Department of Immunology, Instituto de Parasitología y Biomedicina López-Neyra, IPBLN-CSIC, Consejo Superior de Investigaciones Científicas, Parque Tecnológico Ciencias de la Salud, Avenida del Conocimiento s/n 18100-Armilla, Granada, Spain.
Ann Rheum Dis. 2013 Apr;72(4):602-7. doi: 10.1136/annrheumdis-2012-201888. Epub 2012 Aug 15.
A recent genome-wide association study in European systemic sclerosis (SSc) patients identified three loci (PSORS1C1, TNIP1 and RHOB) as novel genetic risk factors for the disease. The aim of this study was to replicate the previously mentioned findings in a large multicentre independent SSc cohort of Caucasian ancestry.
4389 SSc patients and 7611 healthy controls from different European countries and the USA were included in the study. Six single nucleotide polymorphisms (SNP): rs342070, rs13021401 (RHOB), rs2233287, rs4958881, rs3792783 (TNIP1) and rs3130573 (PSORS1C1) were analysed. Overall significance was calculated by pooled analysis of all the cohorts. Haplotype analyses and conditional logistic regression analyses were carried out to explore further the genetic structure of the tested loci.
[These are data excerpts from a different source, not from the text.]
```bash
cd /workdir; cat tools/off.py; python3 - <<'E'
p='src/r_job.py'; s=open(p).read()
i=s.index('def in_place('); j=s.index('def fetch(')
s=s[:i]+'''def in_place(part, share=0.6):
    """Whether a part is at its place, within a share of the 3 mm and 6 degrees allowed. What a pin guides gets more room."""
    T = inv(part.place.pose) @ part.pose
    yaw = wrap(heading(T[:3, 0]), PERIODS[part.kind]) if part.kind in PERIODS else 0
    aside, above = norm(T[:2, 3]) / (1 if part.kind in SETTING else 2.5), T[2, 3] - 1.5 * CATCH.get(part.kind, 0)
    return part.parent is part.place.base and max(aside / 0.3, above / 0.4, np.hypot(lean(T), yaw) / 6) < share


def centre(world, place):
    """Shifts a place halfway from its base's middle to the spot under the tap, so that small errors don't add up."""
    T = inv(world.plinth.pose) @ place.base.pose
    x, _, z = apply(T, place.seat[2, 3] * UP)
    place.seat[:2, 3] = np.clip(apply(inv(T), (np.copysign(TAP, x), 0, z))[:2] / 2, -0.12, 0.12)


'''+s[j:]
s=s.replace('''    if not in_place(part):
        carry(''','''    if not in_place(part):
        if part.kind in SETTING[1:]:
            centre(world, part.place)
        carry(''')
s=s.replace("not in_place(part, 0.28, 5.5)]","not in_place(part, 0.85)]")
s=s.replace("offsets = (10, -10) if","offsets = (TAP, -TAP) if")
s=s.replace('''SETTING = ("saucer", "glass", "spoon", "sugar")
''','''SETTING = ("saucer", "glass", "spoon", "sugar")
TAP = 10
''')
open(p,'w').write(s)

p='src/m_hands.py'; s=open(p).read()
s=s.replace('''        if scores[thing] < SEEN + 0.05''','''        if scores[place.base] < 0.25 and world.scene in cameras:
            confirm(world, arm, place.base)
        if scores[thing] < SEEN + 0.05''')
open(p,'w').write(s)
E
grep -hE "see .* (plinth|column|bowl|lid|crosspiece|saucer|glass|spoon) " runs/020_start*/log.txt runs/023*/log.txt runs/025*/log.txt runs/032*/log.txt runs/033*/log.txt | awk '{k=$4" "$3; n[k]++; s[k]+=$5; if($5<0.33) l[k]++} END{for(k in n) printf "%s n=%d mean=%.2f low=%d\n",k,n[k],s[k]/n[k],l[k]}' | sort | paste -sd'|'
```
Pooled analyses of all the analysed SNPs in TNIP1 revealed significant association with the whole disease (rs2233287 p(MH)=1.94×10(-4), OR 1.19; rs4958881 p(MH)=3.26×10(-5), OR 1.19; rs3792783 p(MH)=2.16×10(-4), OR 1.19). These associations were maintained in all the subgroups considered. PSORS1C1 comparison showed association with the complete set of patients and all the subsets except for the anti-centromere-positive patients. However, the association was dependent on different HLA class II alleles. The variants in the RHOB gene were not associated with SSc or any of its subsets.
These data confirmed the influence of TNIP1 on an increased susceptibility to SSc and reinforced this locus as a common autoimmunity risk factor.
最近一项针对欧洲系统性硬化症(SSc)患者的全基因组关联研究发现了三个新的遗传风险位点(PSORS1C1、TNIP1 和 RHOB)。本研究的目的是在一个大型、多中心的、欧洲裔白种人独立 SSc 队列中对上述发现进行复制。
本研究共纳入来自不同欧洲国家和美国的 4389 名 SSc 患者和 7611 名健康对照。分析了 6 个单核苷酸多态性(SNP):rs342070、rs13021401(RHOB)、rs2233287、rs4958881、rs3792783(TNIP1)和 rs3130573(PSORS1C1)。通过对所有队列的汇总分析计算总体显著性。进行单体型分析和条件逻辑回归分析,以进一步探讨所检测位点的遗传结构。
TNIP1 中所有分析 SNP 的汇总分析显示与整个疾病存在显著相关性(rs2233287 p(MH)=1.94×10(-4),OR 1.19;rs4958881 p(MH)=3.26×10(-5),OR 1.19;rs3792783 p(MH)=2.16×10(-4),OR 1.19)。这些关联在考虑的所有亚组中均得到维持。PSORS1C1 的比较显示与所有患者和除抗着丝点阳性患者以外的所有亚组存在关联。然而,这种关联依赖于不同的 HLA Ⅱ类等位基因。RHOB 基因中的变体与 SSc 或其任何亚组均无关联。
这些数据证实了 TNIP1 对 SSc 易感性增加的影响,并强化了该位点作为一个常见的自身免疫风险因素。